Sinds de acceptatie van het christendom zijn kloosters het centrum van het intellectuele leven in Europa geworden. Onder de verschillende takken van de monastieke economie, vooral in grote abdijen, waren er speciale werkplaatsen, "scriptoria", waar boeken werden gekopieerd en versierd, zowel voor kerkelijke behoeften als voor onderwijs. In de vroege periode van de Middeleeuwen waren vooral de evangeliën, de leer van de kerkvaders en liturgische boeken (lectionaria, sacramentaria) gangbaar. Bij uitzondering kwamen seculiere manuscripten, wetgevende documenten, kronieken en grammatica's uit dezelfde werkplaatsen.

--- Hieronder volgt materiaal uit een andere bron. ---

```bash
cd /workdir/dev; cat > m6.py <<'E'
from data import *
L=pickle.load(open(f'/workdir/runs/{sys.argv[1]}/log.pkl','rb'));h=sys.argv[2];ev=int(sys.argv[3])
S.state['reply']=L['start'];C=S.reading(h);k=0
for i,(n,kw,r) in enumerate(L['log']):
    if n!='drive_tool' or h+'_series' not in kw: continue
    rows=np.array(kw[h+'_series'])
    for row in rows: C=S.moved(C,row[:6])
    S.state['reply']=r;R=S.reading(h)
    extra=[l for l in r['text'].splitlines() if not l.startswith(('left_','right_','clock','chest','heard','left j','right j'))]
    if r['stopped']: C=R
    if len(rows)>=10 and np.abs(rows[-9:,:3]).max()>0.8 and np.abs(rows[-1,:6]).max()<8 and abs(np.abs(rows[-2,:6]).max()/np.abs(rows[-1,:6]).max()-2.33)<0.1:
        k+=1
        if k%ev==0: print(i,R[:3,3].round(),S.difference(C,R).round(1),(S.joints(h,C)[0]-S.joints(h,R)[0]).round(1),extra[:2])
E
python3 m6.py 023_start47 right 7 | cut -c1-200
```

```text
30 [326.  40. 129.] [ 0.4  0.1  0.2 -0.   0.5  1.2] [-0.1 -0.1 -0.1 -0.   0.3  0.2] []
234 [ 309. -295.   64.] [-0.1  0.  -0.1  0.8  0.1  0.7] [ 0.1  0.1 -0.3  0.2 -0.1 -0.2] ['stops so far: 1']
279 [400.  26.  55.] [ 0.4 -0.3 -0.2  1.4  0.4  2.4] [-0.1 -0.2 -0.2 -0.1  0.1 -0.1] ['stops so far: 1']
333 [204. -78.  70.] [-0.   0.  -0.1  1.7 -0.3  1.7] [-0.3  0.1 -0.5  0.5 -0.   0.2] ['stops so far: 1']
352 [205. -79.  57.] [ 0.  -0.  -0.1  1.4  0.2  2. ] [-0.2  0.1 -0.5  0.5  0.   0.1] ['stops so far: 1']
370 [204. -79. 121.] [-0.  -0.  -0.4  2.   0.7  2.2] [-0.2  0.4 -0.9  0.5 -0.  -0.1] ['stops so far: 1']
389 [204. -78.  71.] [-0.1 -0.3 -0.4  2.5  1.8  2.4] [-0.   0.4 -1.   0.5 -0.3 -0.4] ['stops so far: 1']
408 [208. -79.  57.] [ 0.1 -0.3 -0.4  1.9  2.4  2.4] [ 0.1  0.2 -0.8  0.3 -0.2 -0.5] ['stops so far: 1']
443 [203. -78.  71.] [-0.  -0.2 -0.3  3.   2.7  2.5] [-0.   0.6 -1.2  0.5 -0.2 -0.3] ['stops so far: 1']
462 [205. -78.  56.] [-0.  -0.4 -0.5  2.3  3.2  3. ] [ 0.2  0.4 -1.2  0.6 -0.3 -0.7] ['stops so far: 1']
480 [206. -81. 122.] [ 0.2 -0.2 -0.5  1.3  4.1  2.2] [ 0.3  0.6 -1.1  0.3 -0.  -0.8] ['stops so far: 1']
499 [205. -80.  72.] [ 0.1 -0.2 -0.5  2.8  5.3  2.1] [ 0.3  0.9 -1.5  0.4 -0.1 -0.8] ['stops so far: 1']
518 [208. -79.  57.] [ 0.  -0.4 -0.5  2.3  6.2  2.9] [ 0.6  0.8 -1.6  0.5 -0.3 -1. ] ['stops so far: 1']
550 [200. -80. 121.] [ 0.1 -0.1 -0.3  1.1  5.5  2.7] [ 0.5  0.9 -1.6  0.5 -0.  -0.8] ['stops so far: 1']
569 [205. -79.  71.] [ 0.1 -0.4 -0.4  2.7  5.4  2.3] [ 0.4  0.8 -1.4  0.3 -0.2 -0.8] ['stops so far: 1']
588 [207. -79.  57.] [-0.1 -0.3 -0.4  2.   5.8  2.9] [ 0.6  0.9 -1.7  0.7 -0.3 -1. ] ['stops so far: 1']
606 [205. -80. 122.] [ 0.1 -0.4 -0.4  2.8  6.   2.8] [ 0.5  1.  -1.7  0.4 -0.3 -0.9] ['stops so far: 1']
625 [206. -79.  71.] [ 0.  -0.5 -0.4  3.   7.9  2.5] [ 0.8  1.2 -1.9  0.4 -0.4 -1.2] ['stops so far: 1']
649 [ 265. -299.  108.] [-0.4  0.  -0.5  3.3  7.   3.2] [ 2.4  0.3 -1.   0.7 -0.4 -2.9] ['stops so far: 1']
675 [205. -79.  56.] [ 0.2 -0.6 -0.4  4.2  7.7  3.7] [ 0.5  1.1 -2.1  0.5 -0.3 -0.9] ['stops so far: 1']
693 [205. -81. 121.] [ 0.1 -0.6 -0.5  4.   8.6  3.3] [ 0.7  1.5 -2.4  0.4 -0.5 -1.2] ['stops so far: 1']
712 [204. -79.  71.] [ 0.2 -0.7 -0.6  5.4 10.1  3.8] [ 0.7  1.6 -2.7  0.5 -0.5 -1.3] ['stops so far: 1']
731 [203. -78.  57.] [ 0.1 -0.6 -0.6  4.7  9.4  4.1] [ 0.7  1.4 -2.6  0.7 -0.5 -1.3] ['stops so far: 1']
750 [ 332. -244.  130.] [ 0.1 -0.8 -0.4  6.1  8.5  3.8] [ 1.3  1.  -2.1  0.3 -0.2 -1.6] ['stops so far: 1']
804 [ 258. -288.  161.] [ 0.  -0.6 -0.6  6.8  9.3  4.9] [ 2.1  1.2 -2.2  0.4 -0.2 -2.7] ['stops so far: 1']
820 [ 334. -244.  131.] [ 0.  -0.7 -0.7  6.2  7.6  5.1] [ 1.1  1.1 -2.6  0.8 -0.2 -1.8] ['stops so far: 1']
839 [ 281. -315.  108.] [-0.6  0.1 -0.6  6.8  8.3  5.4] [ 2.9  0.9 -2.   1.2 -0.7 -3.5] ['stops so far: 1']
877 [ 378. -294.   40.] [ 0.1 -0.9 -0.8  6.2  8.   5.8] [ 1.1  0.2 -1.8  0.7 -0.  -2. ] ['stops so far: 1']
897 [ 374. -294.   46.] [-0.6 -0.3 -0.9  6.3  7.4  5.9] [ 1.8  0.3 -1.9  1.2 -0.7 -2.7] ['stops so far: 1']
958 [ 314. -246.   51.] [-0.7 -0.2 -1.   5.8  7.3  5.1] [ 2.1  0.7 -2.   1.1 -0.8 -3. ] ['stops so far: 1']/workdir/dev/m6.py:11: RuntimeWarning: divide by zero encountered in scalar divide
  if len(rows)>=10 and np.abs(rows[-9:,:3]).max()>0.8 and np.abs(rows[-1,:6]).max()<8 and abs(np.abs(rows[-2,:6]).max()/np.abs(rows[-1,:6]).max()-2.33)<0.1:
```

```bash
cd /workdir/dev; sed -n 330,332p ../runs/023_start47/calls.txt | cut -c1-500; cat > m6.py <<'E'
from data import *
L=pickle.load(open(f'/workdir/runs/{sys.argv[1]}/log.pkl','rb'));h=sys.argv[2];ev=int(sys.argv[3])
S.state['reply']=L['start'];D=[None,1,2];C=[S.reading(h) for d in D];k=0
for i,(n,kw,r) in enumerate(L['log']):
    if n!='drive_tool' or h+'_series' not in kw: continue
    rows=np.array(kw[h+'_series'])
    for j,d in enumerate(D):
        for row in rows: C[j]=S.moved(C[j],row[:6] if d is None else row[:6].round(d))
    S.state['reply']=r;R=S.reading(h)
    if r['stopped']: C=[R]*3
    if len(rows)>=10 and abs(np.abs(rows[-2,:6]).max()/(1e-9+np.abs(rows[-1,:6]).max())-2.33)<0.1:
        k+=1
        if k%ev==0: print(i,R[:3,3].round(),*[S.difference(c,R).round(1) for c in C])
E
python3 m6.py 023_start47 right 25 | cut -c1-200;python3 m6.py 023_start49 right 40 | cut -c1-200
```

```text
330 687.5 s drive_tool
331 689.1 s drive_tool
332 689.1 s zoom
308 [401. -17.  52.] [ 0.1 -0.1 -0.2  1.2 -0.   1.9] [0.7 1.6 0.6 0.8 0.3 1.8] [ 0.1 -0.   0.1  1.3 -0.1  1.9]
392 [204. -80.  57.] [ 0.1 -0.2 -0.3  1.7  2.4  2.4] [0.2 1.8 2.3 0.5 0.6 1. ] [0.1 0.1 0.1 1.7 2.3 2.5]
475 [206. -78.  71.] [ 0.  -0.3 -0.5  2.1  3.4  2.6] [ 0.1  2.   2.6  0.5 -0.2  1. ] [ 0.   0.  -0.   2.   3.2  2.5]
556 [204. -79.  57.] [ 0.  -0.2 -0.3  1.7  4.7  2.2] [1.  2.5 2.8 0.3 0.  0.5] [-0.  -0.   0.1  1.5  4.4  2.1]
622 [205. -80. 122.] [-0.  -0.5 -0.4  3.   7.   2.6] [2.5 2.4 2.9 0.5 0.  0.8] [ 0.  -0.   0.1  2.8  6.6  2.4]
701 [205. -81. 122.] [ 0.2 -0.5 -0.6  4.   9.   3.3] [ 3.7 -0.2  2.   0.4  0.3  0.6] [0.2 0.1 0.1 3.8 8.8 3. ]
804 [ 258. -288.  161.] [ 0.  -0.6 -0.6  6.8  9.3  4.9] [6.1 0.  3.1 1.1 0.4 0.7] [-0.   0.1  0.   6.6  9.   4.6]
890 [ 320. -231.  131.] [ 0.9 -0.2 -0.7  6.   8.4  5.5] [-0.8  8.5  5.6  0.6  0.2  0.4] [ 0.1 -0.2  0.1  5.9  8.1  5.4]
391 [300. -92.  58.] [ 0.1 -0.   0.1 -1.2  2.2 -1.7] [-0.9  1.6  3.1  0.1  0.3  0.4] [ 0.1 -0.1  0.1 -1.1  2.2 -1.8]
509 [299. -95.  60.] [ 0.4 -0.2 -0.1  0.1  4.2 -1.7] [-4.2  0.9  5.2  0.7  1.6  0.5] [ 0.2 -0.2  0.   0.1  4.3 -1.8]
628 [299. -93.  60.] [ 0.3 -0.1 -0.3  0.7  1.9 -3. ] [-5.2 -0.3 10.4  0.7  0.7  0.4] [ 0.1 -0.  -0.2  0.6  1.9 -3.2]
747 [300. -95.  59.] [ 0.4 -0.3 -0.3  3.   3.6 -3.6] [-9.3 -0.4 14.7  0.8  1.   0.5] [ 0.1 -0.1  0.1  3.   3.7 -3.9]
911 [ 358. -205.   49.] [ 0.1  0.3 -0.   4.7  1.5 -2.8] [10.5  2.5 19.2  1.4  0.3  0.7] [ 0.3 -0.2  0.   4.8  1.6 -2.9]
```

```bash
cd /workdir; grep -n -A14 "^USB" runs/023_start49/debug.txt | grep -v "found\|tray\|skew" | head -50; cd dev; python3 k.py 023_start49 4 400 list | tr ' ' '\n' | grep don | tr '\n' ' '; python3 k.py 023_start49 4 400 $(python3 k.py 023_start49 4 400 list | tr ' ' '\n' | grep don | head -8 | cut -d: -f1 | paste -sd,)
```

In de kunst van verschillende stammen en volkeren van West-Europa in de 5e - 8e eeuw. er waren veel overeenkomsten. Niettemin lieten echo's van oude artistieke tradities en bouwvaardigheden (de kunst van de Ostrogoten en Longobarden) zich op het grondgebied van het oude Italië relatief sterker voelen. Het element van "barbaarse" volksversieringskunst ontwikkelde zich vooral helder in gebieden die geen deel uitmaakten van het West-Romeinse rijk (Scandinavië, Ierland) of bijna onaangetast door romanisering (Engeland). Een speciale plaats behoort tot de kunst van de Franken, waarin de volkskunst van de "barbaarse" stammen op een eigenaardige manier verweven was met enkele tradities van de oude artistieke cultuur. Het is geen toeval dat het de Franken waren in de 9e - 10e eeuw. vormden de kern van het rijk van Karel de Grote.